What we have Mark in our projections right now for costs is as you know we have contracts that you enter in to and you’ll fulfill those contracts, especially in the first six months of the year. As these contracts come in we’ll execute those contracts and we’ll incur those costs. As you’re talking about a $45 world or a $5 natural gas price world, obviously then industry costs will come down over time and so those costs will then filter through our operating costs.

Now, trying to give projections of exactly when that will happen I can’t give it to you exactly which quarter and as that will start filter through. But, if there’s a $45 price world, we can be profitable in a $45 price world. As you can see from our results that we gave obviously, there’s lower commodity prices right now, we had to take a look at our whole portfolio to see if there were any impairments in the portfolio. You can see that we had small impairments at two fields and both of those fields were at the end of their life actually, both ceasing production in 2009.

So, at these lower prices our portfolio is resilient and is profitable at these lower prices. Now, the other facts that you have to add in then are exploration expenses. So, are you going to be successful with your wells or not. But again, if you’re just talking about the portfolio and the producing assets, they can be profitable at these prices.

Operator

Your next question comes from Robert Kessler – Simmons & Company International.

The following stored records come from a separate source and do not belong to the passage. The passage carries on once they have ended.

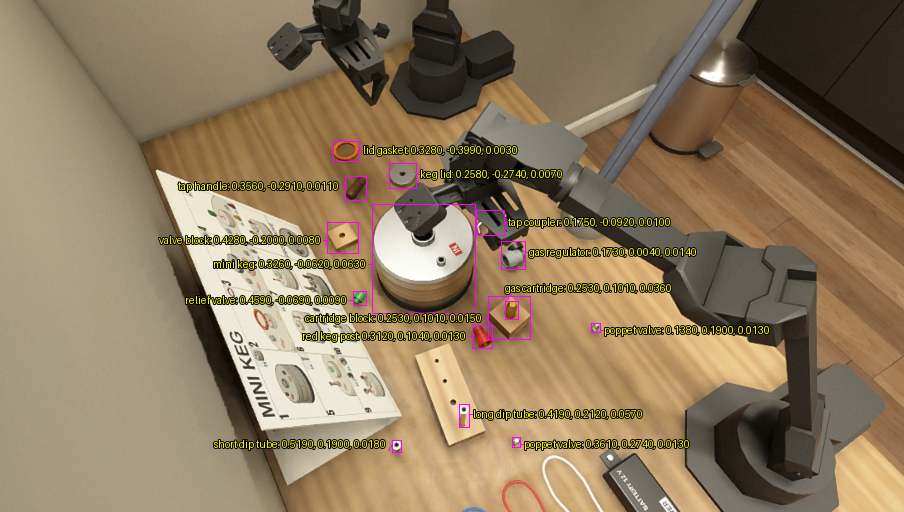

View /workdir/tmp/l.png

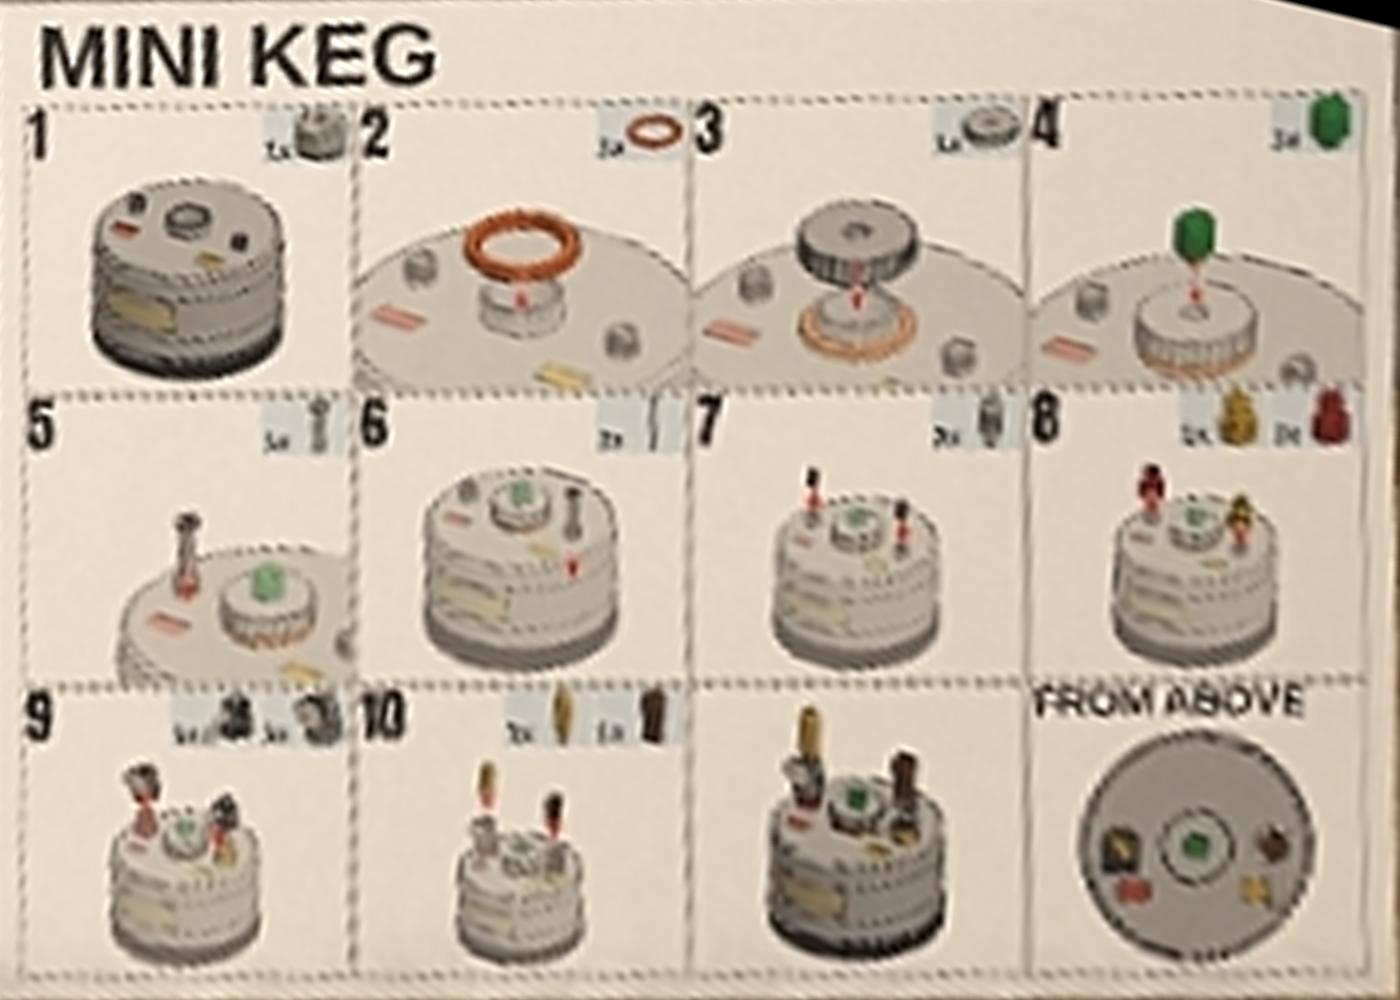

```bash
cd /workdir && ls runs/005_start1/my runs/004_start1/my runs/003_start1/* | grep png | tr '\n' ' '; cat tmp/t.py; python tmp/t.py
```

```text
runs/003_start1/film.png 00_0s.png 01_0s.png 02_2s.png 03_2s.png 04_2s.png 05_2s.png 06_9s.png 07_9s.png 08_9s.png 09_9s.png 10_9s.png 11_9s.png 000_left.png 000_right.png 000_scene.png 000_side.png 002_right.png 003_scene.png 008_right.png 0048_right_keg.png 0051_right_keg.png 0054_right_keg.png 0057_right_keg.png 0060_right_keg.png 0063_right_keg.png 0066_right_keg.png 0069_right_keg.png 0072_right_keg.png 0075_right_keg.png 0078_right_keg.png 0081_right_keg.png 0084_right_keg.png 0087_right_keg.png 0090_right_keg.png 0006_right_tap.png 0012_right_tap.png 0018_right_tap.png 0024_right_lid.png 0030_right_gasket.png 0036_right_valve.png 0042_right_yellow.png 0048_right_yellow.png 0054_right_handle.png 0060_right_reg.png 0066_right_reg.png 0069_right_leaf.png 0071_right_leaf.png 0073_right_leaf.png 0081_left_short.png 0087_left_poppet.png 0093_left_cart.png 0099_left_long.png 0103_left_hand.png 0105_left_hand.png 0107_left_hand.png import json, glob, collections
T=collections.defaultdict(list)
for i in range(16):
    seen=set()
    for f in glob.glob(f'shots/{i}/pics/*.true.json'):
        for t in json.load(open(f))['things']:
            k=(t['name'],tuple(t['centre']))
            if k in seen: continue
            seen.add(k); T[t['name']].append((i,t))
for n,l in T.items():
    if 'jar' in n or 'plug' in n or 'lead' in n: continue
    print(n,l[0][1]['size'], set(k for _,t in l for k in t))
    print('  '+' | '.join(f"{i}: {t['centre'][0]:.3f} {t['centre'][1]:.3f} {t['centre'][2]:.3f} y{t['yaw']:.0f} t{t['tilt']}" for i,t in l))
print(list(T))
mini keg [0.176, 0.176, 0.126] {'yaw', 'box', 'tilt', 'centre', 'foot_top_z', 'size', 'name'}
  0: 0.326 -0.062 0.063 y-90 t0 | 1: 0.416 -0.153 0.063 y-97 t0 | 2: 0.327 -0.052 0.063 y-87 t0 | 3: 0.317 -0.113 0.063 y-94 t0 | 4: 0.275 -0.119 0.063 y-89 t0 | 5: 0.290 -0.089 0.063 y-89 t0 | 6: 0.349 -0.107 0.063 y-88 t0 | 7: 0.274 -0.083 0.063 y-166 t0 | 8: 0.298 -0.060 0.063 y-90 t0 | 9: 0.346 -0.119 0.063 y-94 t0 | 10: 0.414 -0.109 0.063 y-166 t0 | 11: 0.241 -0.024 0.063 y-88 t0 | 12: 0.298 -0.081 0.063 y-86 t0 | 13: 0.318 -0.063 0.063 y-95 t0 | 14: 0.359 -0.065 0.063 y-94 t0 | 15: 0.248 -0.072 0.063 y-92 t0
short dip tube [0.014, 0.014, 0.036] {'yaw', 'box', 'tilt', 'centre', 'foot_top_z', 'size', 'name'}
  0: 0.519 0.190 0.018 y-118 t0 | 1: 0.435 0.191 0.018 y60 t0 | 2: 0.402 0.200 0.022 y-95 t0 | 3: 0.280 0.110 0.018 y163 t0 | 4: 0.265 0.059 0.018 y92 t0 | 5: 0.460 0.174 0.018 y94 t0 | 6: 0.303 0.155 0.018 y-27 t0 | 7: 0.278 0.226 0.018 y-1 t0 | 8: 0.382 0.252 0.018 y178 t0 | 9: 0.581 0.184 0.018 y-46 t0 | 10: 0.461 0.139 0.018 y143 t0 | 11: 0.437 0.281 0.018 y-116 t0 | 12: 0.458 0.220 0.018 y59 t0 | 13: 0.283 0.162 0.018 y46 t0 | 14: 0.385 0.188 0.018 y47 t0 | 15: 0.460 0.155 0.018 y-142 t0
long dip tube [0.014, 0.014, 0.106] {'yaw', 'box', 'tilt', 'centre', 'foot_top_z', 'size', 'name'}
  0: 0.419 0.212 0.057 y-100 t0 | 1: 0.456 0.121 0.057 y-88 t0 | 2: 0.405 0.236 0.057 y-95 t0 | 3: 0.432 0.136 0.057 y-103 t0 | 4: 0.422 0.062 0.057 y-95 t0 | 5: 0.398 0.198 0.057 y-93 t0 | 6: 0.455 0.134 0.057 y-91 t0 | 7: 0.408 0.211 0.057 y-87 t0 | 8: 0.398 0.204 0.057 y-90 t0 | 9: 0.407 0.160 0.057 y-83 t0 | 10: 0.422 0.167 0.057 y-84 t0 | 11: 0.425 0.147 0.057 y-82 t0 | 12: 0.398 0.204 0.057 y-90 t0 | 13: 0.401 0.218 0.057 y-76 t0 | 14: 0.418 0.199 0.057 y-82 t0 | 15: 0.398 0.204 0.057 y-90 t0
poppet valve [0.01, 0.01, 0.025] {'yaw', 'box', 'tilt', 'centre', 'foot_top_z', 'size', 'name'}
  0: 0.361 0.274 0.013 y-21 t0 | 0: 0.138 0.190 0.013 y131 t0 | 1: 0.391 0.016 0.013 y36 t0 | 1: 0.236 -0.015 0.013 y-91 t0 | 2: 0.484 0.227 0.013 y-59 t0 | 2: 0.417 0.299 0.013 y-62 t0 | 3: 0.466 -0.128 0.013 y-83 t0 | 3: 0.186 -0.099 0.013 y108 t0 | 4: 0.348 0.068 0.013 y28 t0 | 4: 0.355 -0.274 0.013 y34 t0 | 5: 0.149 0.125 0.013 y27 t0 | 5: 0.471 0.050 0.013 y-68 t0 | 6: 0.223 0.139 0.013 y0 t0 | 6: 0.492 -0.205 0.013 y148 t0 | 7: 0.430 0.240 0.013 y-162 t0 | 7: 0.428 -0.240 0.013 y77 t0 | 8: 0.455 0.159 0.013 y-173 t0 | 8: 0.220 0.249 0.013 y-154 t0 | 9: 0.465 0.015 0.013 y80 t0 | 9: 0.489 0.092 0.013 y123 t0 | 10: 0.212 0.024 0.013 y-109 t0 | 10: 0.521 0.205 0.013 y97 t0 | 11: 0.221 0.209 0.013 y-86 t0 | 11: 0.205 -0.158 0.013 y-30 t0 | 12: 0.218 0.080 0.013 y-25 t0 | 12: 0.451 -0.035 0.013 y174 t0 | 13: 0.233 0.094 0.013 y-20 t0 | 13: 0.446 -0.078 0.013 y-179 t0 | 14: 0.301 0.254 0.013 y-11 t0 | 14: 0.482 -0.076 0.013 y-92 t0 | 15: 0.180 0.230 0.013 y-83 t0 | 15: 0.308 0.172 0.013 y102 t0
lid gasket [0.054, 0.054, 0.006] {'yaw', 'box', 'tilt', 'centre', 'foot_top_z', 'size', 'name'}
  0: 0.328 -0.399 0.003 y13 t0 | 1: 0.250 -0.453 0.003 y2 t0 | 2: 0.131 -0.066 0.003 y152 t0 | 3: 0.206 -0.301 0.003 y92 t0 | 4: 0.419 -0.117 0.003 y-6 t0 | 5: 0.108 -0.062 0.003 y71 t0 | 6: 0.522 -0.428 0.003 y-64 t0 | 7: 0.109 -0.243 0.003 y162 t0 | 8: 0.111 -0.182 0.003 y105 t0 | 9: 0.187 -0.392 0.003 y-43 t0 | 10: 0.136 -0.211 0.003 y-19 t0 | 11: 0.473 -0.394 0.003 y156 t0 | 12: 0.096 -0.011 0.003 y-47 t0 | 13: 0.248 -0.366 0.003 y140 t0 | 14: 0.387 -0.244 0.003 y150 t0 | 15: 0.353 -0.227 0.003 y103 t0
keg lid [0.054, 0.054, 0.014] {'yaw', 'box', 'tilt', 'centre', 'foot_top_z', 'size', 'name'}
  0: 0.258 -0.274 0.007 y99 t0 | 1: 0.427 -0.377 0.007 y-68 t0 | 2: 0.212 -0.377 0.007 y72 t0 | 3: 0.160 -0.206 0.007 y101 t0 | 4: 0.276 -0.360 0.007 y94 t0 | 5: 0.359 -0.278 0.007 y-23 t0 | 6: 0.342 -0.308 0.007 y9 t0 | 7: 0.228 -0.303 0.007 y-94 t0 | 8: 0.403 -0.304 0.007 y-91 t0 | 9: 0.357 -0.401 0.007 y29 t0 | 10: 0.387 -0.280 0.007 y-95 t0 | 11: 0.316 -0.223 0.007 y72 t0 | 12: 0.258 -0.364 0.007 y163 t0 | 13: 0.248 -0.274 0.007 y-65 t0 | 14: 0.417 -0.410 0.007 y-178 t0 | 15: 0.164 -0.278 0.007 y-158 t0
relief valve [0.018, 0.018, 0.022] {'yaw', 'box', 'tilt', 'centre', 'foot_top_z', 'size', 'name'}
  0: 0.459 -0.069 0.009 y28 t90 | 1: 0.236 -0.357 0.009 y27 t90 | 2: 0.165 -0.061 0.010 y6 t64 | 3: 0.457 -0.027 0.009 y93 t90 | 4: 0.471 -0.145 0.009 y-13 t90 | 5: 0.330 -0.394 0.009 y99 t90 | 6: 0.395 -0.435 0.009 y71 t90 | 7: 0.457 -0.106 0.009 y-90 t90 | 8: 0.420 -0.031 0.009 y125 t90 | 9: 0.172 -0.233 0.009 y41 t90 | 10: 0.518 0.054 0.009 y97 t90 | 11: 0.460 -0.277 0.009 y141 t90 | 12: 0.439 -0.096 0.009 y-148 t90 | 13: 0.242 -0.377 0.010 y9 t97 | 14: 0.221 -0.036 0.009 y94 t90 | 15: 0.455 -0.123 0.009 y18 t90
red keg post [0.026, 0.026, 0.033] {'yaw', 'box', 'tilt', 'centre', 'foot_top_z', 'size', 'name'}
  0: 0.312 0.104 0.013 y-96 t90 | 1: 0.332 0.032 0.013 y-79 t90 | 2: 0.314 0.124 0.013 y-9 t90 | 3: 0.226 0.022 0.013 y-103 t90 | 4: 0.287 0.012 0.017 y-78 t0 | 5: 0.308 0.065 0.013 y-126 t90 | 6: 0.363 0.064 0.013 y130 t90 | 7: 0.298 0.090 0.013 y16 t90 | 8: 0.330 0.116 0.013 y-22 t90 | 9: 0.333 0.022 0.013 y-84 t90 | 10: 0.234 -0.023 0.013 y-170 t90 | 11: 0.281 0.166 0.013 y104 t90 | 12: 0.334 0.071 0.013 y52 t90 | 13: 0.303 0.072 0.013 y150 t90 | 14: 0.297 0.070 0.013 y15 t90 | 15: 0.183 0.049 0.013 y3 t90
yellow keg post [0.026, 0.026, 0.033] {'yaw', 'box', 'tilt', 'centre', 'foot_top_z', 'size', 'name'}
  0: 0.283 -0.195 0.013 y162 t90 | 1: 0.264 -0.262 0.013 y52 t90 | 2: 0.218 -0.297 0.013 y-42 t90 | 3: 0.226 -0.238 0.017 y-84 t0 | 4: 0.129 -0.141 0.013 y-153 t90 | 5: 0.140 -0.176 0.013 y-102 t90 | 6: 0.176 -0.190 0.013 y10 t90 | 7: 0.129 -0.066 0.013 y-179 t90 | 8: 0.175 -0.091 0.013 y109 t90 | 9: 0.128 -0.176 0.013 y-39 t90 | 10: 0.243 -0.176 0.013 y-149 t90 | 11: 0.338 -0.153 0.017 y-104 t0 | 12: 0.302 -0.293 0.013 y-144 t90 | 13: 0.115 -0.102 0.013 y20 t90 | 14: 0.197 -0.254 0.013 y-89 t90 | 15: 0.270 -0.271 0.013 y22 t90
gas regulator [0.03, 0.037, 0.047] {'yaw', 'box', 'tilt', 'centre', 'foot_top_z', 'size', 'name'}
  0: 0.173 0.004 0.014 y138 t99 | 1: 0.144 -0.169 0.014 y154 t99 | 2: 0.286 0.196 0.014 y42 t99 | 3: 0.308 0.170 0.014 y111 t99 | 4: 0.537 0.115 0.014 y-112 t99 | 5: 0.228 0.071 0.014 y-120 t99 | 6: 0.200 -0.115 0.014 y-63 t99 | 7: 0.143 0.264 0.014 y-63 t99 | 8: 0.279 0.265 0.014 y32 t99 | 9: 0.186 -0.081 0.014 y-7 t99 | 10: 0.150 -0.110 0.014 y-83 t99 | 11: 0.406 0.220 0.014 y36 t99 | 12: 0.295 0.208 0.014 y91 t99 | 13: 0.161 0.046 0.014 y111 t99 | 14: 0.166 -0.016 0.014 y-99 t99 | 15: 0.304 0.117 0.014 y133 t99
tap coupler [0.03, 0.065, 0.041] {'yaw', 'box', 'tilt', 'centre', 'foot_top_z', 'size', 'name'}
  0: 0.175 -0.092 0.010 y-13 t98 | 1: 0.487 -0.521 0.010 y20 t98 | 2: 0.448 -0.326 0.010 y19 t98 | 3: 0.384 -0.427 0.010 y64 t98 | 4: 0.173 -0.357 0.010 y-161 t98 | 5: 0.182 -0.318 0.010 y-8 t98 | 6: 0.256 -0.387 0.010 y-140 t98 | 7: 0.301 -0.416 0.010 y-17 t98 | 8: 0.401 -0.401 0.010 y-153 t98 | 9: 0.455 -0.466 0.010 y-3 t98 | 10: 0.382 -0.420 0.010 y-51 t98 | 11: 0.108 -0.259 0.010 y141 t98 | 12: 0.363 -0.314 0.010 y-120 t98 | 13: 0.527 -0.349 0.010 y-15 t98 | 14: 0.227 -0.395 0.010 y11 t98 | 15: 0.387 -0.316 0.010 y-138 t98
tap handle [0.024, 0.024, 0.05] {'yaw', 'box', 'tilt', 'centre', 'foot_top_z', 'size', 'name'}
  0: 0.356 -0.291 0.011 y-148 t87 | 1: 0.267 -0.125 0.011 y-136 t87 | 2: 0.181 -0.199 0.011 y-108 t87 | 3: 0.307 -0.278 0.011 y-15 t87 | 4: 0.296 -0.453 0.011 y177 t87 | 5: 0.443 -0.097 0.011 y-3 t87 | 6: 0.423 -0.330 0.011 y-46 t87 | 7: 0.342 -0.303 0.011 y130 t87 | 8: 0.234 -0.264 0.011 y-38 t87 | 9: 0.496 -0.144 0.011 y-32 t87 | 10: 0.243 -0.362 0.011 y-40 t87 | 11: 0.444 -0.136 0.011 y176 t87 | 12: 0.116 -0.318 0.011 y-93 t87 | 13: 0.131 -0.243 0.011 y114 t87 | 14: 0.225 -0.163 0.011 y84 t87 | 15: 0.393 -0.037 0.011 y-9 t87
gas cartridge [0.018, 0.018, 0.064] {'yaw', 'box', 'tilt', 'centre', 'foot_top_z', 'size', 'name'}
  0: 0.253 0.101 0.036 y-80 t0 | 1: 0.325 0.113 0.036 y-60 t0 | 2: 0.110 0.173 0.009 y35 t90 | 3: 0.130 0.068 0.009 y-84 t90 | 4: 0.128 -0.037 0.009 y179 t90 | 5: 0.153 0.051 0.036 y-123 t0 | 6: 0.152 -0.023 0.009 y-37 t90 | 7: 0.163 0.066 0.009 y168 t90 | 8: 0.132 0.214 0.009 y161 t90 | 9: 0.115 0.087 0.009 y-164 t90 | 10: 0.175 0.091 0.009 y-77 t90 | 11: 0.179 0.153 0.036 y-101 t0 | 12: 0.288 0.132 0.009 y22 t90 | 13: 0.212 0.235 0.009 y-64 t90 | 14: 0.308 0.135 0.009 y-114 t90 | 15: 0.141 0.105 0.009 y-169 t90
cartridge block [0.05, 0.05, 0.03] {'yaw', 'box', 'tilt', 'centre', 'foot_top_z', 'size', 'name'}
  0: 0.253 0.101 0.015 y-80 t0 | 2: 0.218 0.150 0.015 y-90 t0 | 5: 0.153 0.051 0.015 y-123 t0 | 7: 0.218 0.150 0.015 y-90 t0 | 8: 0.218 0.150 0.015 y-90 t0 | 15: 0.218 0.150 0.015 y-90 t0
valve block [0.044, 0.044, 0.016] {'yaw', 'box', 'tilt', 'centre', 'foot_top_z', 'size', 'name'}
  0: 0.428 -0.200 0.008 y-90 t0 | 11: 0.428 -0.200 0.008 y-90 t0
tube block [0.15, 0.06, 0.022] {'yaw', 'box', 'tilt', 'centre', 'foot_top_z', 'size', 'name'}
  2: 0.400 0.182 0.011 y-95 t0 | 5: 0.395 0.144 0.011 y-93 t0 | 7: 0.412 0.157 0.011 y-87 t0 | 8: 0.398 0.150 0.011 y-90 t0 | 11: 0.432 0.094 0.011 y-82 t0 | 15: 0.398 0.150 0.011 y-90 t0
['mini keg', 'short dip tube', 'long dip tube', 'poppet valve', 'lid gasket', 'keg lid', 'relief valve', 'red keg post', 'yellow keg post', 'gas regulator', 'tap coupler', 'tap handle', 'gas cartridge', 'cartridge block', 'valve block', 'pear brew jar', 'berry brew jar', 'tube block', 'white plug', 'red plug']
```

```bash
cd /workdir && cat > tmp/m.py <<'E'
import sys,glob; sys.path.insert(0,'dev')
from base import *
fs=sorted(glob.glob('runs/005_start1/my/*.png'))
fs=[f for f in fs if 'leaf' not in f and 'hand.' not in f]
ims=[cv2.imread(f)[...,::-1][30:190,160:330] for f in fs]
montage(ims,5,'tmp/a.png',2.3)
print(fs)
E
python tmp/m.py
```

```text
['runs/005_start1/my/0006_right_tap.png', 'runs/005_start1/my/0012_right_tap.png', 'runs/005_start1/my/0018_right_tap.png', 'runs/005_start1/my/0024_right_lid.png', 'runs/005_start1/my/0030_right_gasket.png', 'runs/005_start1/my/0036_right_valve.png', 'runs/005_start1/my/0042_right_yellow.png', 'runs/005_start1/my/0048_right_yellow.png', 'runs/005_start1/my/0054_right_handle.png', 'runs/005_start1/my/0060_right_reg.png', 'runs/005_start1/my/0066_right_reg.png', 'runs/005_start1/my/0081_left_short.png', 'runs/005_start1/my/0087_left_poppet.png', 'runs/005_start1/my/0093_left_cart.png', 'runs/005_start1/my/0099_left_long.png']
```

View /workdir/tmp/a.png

Robert Kessler – Simmons & Company International

A couple of questions, firstly on reserves additions I’m just curious how much might be in there for Bakken? I don’t imagine it was a large number but just curious nonetheless given the combination of year end pricing and costs. Then related to that, what your rough number might be for the WTI equivalent price that would be needed for Bakken to be reasonably economic in the long term for Hess. Then, unrelated to that, in exploration I’m just curious on exploration expenses in the fourth quarter, what if any, might have been included for leasehold impairments.